4. The Hidden Danger of Using NAS Today

⚠️ False Sense of Security

A plant may say:

“We are NAS 6, we are clean.”

But in reality:

• ISO could be 19/17/14 → dangerous for servo valves
• Varnish precursors + fine particles may be ignored

⚠️ Poor Decision-Making

Using NAS can lead to:

• Incorrect filtration strategy
• Wrong alarm limits
• Misinterpretation of contamination sources

⚠️ Incompatibility with Modern Oil Analysis Programs

Today’s programs integrate:

• MPC (varnish potential)
• RULER (antioxidant health)
• TAN (acid number)
• Particle count (ISO-based)

➡️ NAS does not integrate into this ecosystem

5. Why Plants Still Use NAS (Reality from the Field)

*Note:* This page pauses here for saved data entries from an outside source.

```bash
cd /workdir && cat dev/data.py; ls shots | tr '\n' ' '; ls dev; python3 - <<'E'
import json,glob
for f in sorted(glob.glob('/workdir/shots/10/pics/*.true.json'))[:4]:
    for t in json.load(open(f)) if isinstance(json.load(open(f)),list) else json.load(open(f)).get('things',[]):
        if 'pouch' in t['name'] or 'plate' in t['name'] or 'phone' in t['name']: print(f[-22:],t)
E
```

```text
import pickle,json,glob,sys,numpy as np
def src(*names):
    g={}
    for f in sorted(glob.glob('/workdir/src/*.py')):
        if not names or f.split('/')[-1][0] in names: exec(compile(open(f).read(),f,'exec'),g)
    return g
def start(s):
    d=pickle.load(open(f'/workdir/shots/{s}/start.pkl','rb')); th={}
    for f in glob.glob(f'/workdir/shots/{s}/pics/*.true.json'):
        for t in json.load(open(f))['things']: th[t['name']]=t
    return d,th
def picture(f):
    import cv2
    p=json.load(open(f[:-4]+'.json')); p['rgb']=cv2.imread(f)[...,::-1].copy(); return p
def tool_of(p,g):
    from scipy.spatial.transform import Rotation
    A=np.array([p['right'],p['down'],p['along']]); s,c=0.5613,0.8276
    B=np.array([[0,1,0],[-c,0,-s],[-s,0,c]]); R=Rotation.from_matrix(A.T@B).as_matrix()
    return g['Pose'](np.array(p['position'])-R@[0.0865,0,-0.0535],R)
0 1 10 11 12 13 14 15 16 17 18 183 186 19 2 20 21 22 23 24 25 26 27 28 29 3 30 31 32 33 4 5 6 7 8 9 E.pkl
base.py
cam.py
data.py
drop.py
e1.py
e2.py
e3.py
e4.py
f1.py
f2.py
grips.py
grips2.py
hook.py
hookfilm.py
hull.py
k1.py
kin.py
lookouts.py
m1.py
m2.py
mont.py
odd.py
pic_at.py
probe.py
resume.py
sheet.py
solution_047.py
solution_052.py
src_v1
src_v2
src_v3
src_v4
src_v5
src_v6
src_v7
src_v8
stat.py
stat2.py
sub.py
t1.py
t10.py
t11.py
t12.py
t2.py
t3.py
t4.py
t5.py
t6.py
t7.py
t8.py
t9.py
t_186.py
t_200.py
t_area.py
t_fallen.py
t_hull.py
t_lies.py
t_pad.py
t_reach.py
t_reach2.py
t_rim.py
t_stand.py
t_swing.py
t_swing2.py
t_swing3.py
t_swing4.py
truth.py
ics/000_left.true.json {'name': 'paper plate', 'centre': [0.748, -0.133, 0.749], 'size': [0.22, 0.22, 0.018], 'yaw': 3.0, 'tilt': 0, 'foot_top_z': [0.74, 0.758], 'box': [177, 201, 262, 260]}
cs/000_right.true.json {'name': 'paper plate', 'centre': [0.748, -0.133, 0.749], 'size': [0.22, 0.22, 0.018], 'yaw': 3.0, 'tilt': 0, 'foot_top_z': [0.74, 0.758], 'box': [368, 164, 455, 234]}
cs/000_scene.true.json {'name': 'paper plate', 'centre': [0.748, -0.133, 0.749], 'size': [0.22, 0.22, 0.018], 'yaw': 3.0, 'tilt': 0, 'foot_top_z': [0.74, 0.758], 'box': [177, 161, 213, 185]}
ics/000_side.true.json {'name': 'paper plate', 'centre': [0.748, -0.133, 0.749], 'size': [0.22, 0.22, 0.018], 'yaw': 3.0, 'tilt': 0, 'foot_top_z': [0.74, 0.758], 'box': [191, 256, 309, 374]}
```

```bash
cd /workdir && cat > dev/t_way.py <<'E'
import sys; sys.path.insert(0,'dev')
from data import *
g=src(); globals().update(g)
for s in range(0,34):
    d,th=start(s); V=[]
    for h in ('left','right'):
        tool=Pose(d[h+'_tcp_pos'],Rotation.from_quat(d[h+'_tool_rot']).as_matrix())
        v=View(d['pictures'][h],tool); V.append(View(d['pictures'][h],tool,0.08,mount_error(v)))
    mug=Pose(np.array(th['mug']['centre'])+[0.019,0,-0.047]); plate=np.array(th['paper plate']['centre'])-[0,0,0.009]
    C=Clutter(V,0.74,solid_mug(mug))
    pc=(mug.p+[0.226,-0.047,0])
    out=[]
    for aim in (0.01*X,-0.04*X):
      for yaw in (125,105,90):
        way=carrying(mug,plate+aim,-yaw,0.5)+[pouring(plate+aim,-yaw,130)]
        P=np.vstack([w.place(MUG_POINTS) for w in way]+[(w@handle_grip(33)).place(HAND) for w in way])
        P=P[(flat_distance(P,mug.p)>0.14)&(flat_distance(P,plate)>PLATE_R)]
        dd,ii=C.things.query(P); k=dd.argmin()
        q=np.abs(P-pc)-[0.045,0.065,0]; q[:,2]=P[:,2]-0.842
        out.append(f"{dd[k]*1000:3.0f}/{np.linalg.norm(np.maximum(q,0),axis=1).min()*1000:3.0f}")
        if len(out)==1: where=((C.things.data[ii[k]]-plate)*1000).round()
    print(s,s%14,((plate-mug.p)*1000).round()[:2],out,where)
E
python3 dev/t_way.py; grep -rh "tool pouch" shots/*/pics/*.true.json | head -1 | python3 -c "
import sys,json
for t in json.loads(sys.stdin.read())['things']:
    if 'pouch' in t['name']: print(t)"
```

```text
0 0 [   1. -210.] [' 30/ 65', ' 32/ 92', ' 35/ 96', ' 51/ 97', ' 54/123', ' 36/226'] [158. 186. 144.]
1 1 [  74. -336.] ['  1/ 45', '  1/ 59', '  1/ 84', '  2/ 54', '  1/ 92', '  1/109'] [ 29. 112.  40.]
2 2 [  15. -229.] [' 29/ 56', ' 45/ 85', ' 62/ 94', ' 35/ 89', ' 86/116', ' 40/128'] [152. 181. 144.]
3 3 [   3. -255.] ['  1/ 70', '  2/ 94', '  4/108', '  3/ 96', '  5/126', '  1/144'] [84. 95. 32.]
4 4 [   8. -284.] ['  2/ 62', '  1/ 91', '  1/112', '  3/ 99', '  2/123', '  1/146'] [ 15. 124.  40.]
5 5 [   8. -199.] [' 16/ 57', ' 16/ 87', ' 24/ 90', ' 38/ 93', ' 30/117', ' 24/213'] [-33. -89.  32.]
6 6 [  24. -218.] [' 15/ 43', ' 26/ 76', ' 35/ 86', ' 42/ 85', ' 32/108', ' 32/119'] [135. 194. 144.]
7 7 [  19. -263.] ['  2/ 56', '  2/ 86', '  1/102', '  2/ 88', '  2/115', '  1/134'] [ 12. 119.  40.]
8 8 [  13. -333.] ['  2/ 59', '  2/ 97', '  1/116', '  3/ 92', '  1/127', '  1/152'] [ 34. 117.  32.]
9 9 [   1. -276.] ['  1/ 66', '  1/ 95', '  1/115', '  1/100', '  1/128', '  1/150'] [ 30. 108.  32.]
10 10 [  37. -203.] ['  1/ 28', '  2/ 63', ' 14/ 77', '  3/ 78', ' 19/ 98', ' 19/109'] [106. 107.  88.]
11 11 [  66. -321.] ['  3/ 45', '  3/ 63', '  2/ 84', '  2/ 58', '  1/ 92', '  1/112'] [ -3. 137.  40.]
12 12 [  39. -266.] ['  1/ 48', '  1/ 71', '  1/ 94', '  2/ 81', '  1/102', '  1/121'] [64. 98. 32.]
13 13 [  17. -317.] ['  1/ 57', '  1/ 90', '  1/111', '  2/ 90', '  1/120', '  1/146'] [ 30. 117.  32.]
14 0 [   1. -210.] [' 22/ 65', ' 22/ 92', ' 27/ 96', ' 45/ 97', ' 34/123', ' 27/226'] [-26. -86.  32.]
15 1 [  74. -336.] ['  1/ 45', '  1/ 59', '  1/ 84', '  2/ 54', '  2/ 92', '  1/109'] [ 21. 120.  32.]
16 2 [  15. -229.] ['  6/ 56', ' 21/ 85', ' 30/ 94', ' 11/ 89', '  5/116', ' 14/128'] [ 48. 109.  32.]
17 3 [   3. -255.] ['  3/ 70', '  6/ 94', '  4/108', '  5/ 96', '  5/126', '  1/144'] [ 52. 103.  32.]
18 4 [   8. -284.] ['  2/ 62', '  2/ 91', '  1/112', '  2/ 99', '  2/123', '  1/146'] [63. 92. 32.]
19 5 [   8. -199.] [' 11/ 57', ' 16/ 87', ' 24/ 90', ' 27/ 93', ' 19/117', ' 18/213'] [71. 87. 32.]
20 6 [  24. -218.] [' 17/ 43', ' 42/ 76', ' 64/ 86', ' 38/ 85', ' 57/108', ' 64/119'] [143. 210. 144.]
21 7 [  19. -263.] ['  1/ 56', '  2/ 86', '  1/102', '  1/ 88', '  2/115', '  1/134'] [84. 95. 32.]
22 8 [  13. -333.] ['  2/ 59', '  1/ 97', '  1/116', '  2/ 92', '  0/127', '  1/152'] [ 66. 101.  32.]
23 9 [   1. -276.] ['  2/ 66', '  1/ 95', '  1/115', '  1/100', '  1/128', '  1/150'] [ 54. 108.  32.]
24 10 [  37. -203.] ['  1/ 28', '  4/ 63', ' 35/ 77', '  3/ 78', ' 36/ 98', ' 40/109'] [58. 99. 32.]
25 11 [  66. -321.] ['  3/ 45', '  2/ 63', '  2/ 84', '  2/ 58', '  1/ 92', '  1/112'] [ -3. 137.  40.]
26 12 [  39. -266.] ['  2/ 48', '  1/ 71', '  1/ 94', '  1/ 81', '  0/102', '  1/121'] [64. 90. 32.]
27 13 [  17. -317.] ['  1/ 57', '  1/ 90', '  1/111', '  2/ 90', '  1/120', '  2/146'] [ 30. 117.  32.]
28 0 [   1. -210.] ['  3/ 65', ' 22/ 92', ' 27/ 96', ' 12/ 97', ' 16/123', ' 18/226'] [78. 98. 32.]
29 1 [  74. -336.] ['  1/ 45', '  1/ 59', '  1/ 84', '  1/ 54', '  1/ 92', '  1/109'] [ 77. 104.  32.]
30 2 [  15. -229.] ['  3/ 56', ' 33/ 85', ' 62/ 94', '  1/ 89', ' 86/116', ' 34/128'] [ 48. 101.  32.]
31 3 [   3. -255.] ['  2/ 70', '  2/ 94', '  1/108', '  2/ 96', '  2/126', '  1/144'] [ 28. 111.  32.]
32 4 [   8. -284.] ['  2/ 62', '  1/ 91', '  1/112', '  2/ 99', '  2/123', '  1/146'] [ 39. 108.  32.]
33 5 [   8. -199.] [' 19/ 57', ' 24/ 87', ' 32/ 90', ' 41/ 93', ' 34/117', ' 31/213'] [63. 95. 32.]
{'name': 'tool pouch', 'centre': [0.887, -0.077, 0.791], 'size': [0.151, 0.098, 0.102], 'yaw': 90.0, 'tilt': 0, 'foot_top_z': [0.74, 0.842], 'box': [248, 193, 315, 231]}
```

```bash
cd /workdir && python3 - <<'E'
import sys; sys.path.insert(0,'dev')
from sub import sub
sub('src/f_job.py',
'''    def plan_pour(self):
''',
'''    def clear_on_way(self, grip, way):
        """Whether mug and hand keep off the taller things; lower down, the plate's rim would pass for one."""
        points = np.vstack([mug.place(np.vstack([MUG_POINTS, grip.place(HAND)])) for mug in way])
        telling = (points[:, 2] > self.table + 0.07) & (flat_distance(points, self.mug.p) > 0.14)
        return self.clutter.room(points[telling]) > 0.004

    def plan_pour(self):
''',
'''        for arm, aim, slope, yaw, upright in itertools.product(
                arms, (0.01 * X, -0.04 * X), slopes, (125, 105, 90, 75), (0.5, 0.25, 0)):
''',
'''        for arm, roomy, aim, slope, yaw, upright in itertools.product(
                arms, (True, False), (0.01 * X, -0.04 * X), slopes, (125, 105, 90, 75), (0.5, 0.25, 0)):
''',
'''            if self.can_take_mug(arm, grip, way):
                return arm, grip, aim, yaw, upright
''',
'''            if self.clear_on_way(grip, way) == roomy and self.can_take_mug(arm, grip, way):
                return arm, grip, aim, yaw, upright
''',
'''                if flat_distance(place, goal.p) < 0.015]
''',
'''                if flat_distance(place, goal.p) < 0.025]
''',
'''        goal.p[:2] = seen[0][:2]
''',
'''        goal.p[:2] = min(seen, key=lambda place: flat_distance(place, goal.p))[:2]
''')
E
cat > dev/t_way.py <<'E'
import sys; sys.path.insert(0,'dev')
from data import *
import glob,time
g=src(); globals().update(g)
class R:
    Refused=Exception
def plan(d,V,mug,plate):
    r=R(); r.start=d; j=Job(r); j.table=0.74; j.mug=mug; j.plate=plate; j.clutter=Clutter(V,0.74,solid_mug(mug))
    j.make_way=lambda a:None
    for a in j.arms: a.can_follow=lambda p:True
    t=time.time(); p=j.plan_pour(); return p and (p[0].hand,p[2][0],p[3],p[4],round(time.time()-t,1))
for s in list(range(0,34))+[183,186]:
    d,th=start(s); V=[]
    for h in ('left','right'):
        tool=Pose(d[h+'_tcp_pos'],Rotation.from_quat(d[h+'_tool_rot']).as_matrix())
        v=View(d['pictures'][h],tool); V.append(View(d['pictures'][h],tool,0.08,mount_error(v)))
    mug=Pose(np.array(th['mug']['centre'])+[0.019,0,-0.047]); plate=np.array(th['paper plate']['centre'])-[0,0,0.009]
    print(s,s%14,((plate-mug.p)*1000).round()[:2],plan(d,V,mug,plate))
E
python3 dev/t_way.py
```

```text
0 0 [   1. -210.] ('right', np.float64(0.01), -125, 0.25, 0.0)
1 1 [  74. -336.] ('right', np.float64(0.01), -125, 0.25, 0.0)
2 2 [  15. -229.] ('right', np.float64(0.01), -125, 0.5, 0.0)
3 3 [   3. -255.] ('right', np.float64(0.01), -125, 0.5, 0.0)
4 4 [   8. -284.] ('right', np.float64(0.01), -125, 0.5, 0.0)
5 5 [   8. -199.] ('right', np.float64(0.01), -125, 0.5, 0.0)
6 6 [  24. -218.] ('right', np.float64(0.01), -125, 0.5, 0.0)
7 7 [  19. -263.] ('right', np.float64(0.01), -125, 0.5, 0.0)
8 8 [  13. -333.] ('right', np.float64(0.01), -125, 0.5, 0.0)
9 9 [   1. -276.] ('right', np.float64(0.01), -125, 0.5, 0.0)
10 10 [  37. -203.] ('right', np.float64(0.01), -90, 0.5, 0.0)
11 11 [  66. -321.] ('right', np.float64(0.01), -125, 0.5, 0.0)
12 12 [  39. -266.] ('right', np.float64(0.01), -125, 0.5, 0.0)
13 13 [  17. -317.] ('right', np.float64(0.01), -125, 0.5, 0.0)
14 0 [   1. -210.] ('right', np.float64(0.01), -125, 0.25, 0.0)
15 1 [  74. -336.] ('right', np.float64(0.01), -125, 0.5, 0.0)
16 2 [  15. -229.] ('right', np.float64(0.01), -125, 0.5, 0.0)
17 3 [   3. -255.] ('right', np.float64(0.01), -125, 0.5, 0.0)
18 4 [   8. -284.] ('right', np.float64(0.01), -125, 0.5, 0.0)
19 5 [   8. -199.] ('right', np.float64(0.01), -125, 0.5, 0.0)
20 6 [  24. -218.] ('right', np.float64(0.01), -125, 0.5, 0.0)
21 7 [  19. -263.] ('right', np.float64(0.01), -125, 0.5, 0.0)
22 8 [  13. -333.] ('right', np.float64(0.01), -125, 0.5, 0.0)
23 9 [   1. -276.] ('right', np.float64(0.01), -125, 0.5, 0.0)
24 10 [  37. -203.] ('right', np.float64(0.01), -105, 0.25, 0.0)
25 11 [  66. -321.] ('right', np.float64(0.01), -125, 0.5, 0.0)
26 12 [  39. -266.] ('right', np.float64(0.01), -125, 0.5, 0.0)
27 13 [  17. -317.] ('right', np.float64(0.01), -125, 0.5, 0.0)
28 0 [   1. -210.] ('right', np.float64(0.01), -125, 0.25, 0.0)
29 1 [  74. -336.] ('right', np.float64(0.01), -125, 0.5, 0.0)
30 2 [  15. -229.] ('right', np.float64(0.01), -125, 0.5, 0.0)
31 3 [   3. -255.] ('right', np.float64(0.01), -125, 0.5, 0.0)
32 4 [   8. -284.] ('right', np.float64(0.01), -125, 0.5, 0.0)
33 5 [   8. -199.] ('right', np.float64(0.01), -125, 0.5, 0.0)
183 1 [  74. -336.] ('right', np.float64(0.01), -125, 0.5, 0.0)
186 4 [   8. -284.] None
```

Let’s be fair and technical:

🔸 Legacy specifications

Old procedures, manuals, and contracts still reference NAS

🔸 Habit & familiarity

Technicians and engineers are “used to NAS numbers”

🔸 Dual reporting from labs

Some labs still provide:

• ISO 4406
• NAS 1638
  ➡️ to “keep everyone happy”

6. What Should Be Done Instead

✔️ Step 1 — Eliminate NAS from Reporting

• Remove from lab reports
• Remove from KPIs
• Remove from acceptance criteria

✔️ Step 2 — Standardize on ISO 4406

Define targets like:

• Turbine oil:
  • 16/14/11 or cleaner
• Servo valve systems:
  • 14/12/9 or cleaner

✔️ Step 3 — Link Cleanliness to Failure Modes

Instead of saying:

“NAS 7 is acceptable”

Say:

• “Particles >14 µm must be controlled to prevent servo valve sticking”
• “Particles >6 µm impact bearing wear and varnish interaction”

✔️ Step 4 — Educate the Organization

This is critical:

• Maintenance
• Reliability
• Lab personnel
• Procurement

➡️ Cleanliness must be understood as a risk parameter, not just a number

7. Final Technical Verdict

Your statement:

“Never use NAS again — it is obsolete.”

✔️ From a modern reliability and turbomachinery lubrication perspective, this is technically justified.

However, a more diplomatic and strategic version in the field would be:

“NAS 1638 served its purpose historically, but ISO 4406 provides far more meaningful and actionable data for modern equipment reliability. We should transition fully to ISO-based cleanliness control.”

🔚 Closing Thought (Khash-Level Insight)

In today’s turbomachinery:

• Clearances are in microns
• Varnish layers are in microns
• Failure mechanisms are driven by microns

And yet…

👉 NAS tries to summarize everything into one number

That alone is enough reason to retire it.